The UK supreme court has ruled after a much anticipated declaration that arbitrators are not ’employees’ for purposes of UK anti-discrimination legislation.

On 22 June 2010, in Jivraj v. Hashwani, the Court of Appeal applied UK anti-discrimination legislation to invalidate an arbitration agreement which stipulated that only members of a certain religious group could act as arbitrator.

As in the case of Mr Jivraj and Mr Hashwani, Neil Newing, associate at international law firm comments:

“To a huge collective sigh of relief amongst the arbitration community, the Supreme Court has today ruled that arbitrators are not employees for the purposes of discrimination legislation.

In overturning the controversial decision of the Court of Appeal, the Supreme Court has prevented a large number of institutional and ad hoc arbitration clauses which contain express or implicit restrictions on the eligibility of persons to be appointed as arbitrator from being vulnerable to challenge.

Although the arbitration clause in this case is unusual, the ramifications of the Court of Appeal decision were potentially extensive.
The Regulations have been subsumed since October 2010 into the Equality Act 2010, which consolidates all the English discrimination regulations.

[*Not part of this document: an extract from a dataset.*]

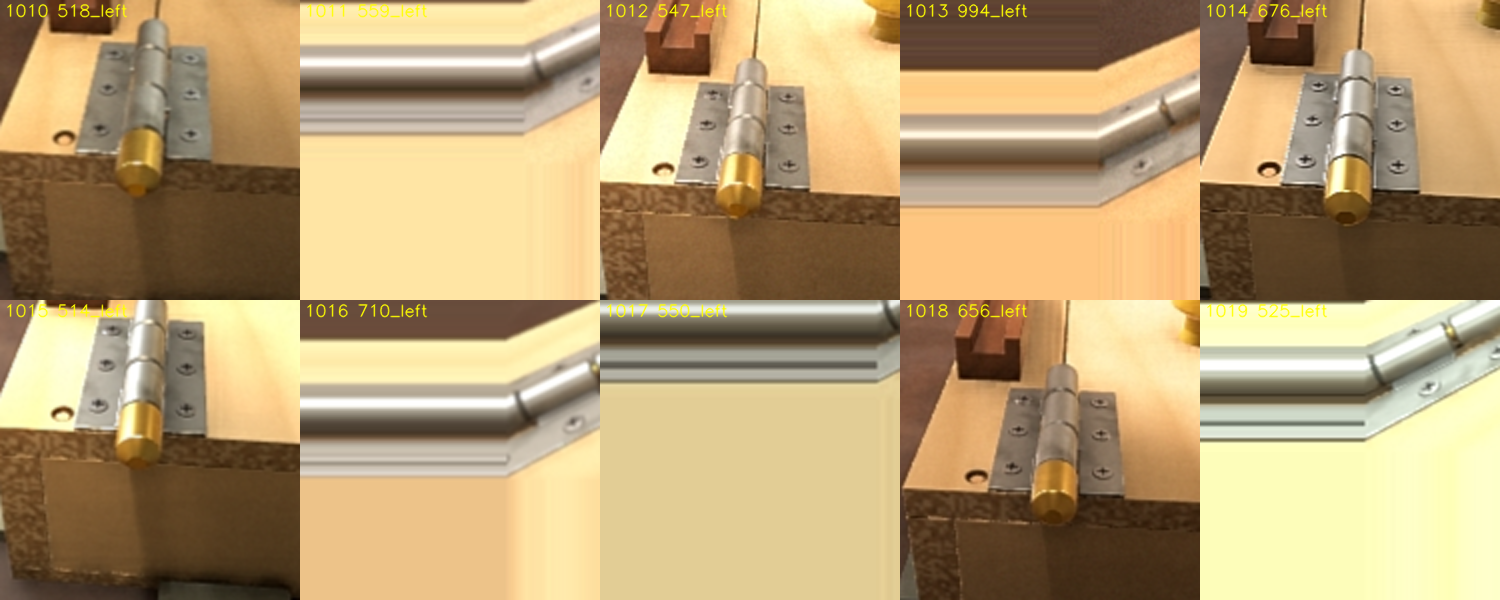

The 2010 Act adopts the same definition of employment as in the Regulations and the concern was that if an arbitrator was an employee for these purposes, any express or implicit restriction on eligibility on grounds of, for example, nationality or ethnicity, would be discriminatory.’’

The decision last year had raised concerns about the validity of many standard arbitration clauses including those in existing contracts. The Supreme Court decision lays those concerns to rest.